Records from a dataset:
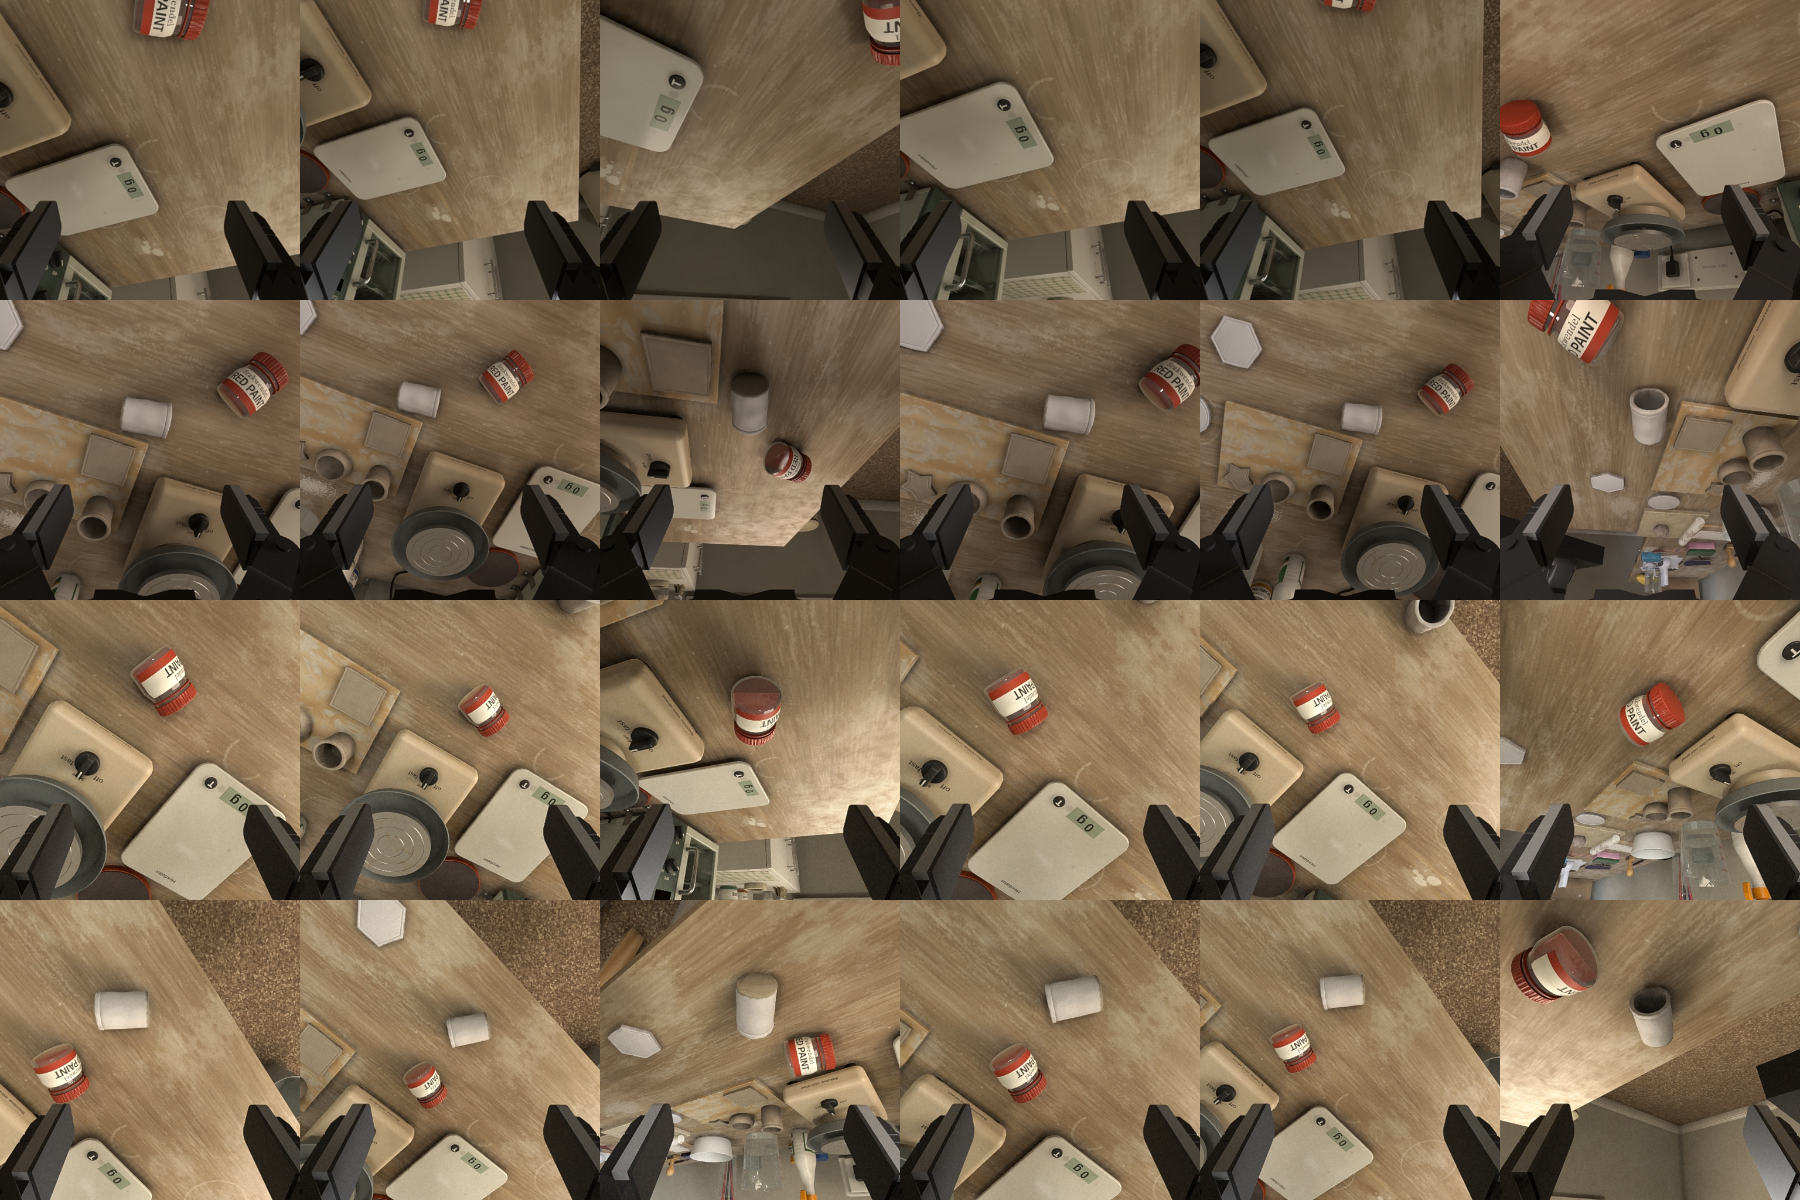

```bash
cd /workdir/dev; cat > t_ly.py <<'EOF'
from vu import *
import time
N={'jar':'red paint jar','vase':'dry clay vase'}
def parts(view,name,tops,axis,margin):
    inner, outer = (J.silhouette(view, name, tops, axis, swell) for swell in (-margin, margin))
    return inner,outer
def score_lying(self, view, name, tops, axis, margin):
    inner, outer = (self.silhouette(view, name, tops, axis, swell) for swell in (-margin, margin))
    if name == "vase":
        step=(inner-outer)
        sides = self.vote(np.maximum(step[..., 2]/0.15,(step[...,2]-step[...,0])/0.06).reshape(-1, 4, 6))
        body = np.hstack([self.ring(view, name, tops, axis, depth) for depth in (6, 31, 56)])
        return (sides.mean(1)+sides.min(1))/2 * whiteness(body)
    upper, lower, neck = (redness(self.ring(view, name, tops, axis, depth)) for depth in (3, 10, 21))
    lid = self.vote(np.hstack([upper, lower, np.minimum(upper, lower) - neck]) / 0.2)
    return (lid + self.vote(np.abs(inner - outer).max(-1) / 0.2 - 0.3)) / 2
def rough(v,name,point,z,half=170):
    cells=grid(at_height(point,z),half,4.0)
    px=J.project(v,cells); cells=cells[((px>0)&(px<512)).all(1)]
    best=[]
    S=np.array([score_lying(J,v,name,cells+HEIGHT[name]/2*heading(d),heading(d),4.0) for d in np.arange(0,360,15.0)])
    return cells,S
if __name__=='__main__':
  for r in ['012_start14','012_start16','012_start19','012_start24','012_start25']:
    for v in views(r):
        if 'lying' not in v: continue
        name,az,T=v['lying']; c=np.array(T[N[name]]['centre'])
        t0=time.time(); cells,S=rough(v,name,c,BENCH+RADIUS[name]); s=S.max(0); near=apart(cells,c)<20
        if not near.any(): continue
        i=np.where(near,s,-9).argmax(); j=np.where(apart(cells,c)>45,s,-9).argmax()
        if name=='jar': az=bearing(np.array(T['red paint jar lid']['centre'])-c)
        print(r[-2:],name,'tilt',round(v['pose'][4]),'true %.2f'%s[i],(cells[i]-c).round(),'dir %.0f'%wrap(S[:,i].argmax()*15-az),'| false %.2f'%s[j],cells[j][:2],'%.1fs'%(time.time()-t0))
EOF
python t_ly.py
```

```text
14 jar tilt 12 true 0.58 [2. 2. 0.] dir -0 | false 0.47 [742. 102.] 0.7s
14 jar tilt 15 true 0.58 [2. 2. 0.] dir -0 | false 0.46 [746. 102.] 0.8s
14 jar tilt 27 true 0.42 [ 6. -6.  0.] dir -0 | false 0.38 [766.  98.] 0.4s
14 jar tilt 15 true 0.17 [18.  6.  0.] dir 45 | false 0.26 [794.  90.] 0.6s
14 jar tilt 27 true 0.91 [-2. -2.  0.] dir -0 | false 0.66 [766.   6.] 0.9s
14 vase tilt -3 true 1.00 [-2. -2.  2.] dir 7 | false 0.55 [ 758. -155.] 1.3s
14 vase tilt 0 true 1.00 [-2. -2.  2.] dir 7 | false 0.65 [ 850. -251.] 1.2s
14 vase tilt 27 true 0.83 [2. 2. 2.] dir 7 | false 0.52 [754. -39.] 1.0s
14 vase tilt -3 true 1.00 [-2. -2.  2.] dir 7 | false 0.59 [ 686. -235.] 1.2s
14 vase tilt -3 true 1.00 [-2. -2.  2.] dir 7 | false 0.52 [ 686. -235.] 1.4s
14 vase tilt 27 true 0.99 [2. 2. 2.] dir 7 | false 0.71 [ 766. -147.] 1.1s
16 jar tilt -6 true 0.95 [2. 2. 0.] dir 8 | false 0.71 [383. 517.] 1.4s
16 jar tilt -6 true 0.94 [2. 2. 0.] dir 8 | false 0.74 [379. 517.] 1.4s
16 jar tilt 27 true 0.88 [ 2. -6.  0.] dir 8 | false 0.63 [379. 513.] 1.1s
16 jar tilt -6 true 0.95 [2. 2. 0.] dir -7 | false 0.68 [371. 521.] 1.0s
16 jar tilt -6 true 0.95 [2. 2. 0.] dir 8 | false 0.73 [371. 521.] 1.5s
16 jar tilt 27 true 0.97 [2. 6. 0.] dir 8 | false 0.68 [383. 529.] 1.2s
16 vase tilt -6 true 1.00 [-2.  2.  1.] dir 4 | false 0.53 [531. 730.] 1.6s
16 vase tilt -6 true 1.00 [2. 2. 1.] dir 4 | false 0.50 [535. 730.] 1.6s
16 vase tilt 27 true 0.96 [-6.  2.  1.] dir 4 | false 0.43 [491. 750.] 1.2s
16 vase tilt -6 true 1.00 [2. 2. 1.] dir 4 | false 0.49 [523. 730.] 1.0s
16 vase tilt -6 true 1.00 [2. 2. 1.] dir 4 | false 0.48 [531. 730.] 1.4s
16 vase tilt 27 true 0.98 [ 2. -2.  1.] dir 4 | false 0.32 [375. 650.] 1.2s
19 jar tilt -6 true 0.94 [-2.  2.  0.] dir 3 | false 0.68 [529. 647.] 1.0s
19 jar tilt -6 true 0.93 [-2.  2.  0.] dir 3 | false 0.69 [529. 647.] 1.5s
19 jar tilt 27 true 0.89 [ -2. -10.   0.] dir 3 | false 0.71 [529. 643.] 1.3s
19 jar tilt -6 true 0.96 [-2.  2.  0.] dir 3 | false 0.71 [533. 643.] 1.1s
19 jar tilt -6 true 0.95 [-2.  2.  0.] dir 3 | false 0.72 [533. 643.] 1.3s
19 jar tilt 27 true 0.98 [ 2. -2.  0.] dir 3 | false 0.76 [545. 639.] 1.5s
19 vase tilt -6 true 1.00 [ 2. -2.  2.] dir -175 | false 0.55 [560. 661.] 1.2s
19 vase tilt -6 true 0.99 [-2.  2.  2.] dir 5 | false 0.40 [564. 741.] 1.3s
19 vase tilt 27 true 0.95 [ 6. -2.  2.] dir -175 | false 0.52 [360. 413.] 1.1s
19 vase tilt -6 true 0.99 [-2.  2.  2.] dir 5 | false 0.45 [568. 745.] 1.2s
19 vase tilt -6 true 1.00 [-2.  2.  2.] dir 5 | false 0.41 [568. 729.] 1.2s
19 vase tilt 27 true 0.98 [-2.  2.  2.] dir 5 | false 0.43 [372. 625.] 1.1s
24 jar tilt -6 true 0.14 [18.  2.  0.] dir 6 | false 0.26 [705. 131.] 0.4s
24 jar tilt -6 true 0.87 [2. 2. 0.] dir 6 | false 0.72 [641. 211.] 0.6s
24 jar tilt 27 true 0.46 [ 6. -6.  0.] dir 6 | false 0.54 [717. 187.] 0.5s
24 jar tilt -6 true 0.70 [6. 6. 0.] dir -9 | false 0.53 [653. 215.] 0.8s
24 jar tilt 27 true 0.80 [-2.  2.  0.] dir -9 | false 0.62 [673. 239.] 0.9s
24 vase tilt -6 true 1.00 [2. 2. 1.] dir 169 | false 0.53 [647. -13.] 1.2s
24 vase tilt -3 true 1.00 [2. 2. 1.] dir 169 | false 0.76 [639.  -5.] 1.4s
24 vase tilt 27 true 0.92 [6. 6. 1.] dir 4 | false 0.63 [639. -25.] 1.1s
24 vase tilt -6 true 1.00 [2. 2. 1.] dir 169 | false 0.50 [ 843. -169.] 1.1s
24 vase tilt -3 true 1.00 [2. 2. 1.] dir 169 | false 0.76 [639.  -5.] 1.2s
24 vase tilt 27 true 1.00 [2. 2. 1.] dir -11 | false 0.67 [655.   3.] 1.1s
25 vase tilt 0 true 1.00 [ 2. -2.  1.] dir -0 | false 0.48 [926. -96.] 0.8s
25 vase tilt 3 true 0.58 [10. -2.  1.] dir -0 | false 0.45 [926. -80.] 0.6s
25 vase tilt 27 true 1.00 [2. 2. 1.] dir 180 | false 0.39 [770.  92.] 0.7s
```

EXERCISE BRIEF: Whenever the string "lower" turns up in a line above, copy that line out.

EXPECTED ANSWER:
    upper, lower, neck = (redness(self.ring(view, name, tops, axis, depth)) for depth in (3, 10, 21))
    lid = self.vote(np.hstack([upper, lower, np.minimum(upper, lower) - neck]) / 0.2)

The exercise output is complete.